Published: 21 March 2006

Abstract

Introduction

BRCA1 and BRCA2 mutation carriers are at increased risk for developing both breast and ovarian cancer. It has been suggested that carriers of BRCA1/2 mutations may also be at increased risk of having recurrent (three or more) miscarriages. Several reproductive factors have been shown to influence the risk of breast cancer in mutation carriers, but the effects of spontaneous and therapeutic abortions on the risk of hereditary breast cancer risk have not been well studied to date.

Methods

In a matched case-control study, the frequencies of spontaneous abortions were compared among 1,878 BRCA1 mutation carriers, 950 BRCA2 mutation carriers and 657 related non-carrier controls. The rates of spontaneous and therapeutic abortions were compared for carriers with and without breast cancer.

Results

There was no difference in the rate of spontaneous abortions between carriers of BRCA1 or BRCA2 mutations and non-carriers. The number of spontaneous abortions was not associated with breast cancer risk among BRCA1 or BRCA2 mutation carriers.

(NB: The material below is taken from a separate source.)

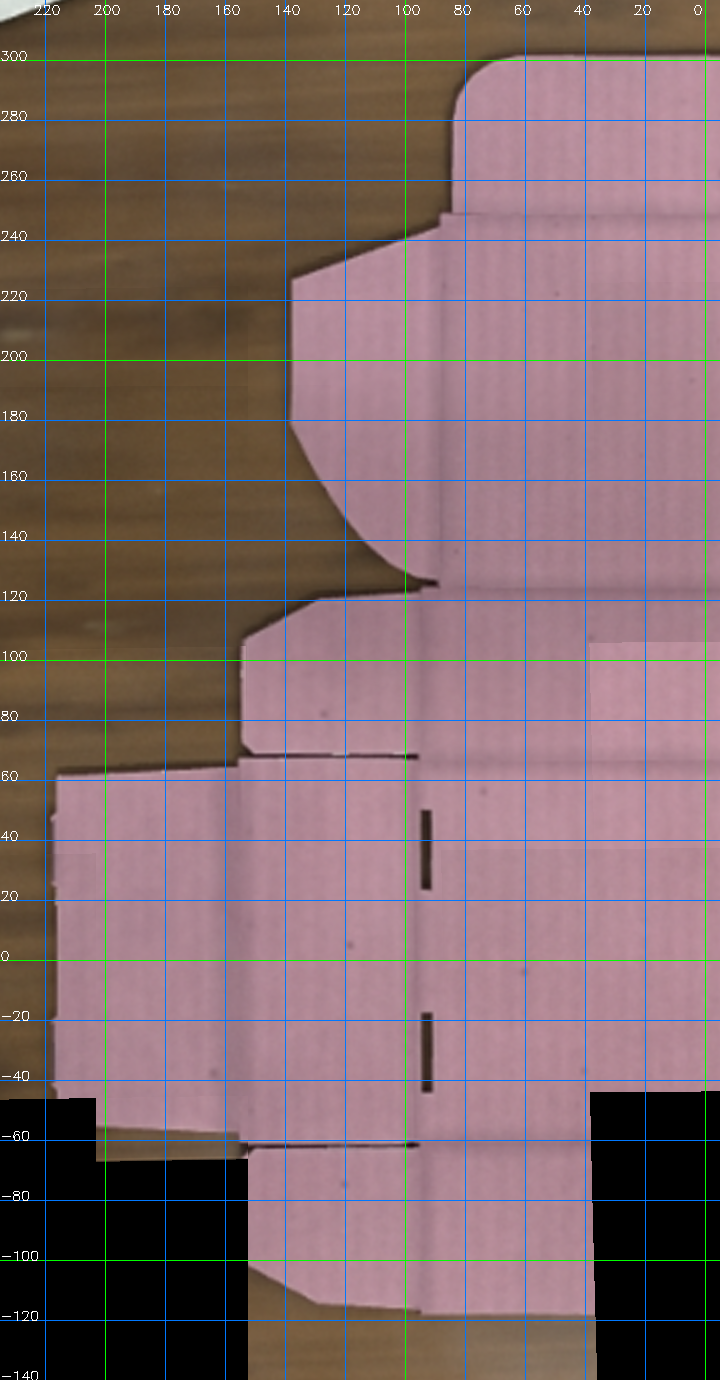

However, BRCA2 carriers who had two or more therapeutic abortions faced a 64% decrease in the risk of breast cancer (odds ratio = 0.36; 95% confidence interval 0.16–0.83; p = 0.02).

Conclusion

Carrying a BRCA1 or BRCA2 mutation is not a risk factor for spontaneous abortions and spontaneous abortions do not appear to influence the risk of breast cancer in carriers of BRCA1 or BRCA2 mutations. However, having two or more therapeutic abortions may be associated with a lowered risk of breast cancer among BRCA2 carriers.